Her Secretary smiled wanly at her.

“Knyskna fell to the enemy, but they dealt a terrible blow to Nocht. Warden Kansal thinks she might be able to do something about the Council’s poor decision-making so far. Both their eyes are turning to Dbagbo now as the next major battlefield. Nocht has not yet moved toward it, but it’s only a matter of time until they do. The Warden also commends us on our brave efforts here, and asks that we hold on a little longer.”

“So; that’s useless.” The Major replied.

“It’s politics, you know. Let us hope it’s right politics, soon.” The Secretary smiled sadly and put her hand atop the Major’s, squeezing it in a gesture of solidarity.

Both of them cast their eyes together outside their window, across the ruins, where artillery shells fell unabated, and tanks rolled across the streets of the city. The sky was choked with smoke from fires and blasts, and hundreds, thousands, of soldiers fought across the blocks they could see from their position. The Major took in this sight, in part with melancholy, anger, regret, and in part with renewed determination.

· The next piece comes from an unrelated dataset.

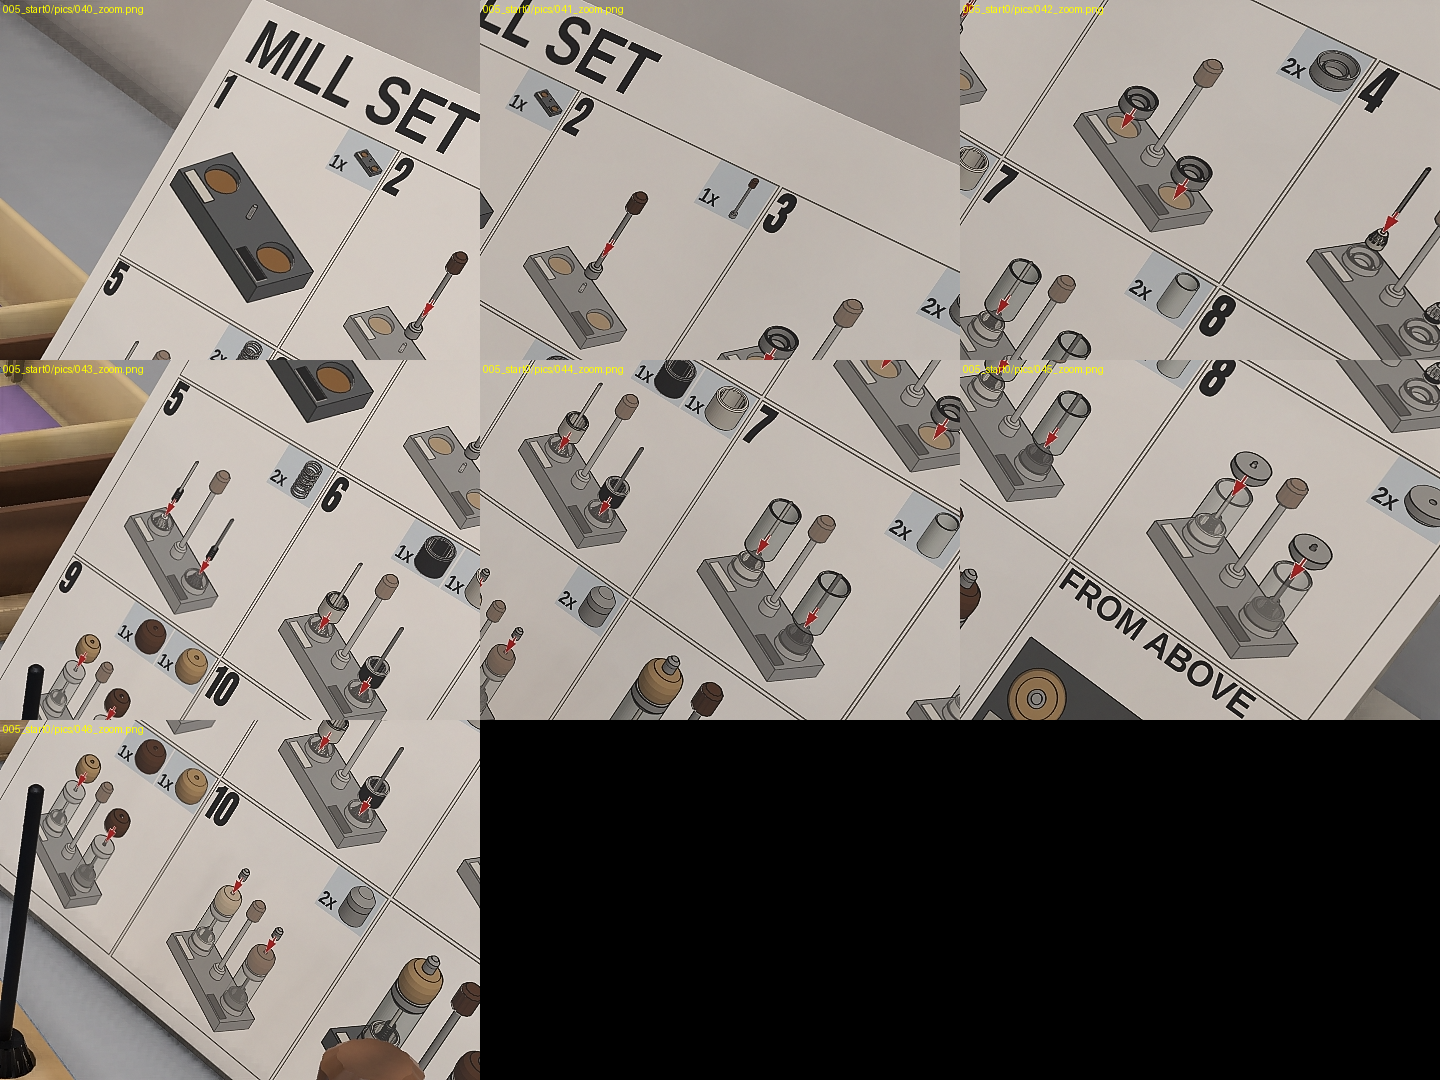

Major Madiha Nakar, current head of Battlegroup of Ox as well the 3rd KVW Motor Rifles Division and the 5th KVW Mechanized Division, felt the tell-tale pain in her eyes, the eerie sense that blood was rushing to them and out of them, as she put her mind to work on a solution to the deadlock she and her forces had found themselves.

She had a battle to fight, and time was growing short. Nocht was closing in.

“So, what does this mean for us then? Knyskna?” Parinita asked.

“It means we’ll have to speed things up here.” Madiha said.

She looked out to a makeshift calendar on the wall, and swiped a little line across it with a pen. Hastily drawn up and written by Parinita, this record of their days was a grid of checkboxes to mark down.

At the top it read:

Adjar Dominance – Ox FOB “Madiha’s House”

[9th] Day of the Battle of Bada Aso.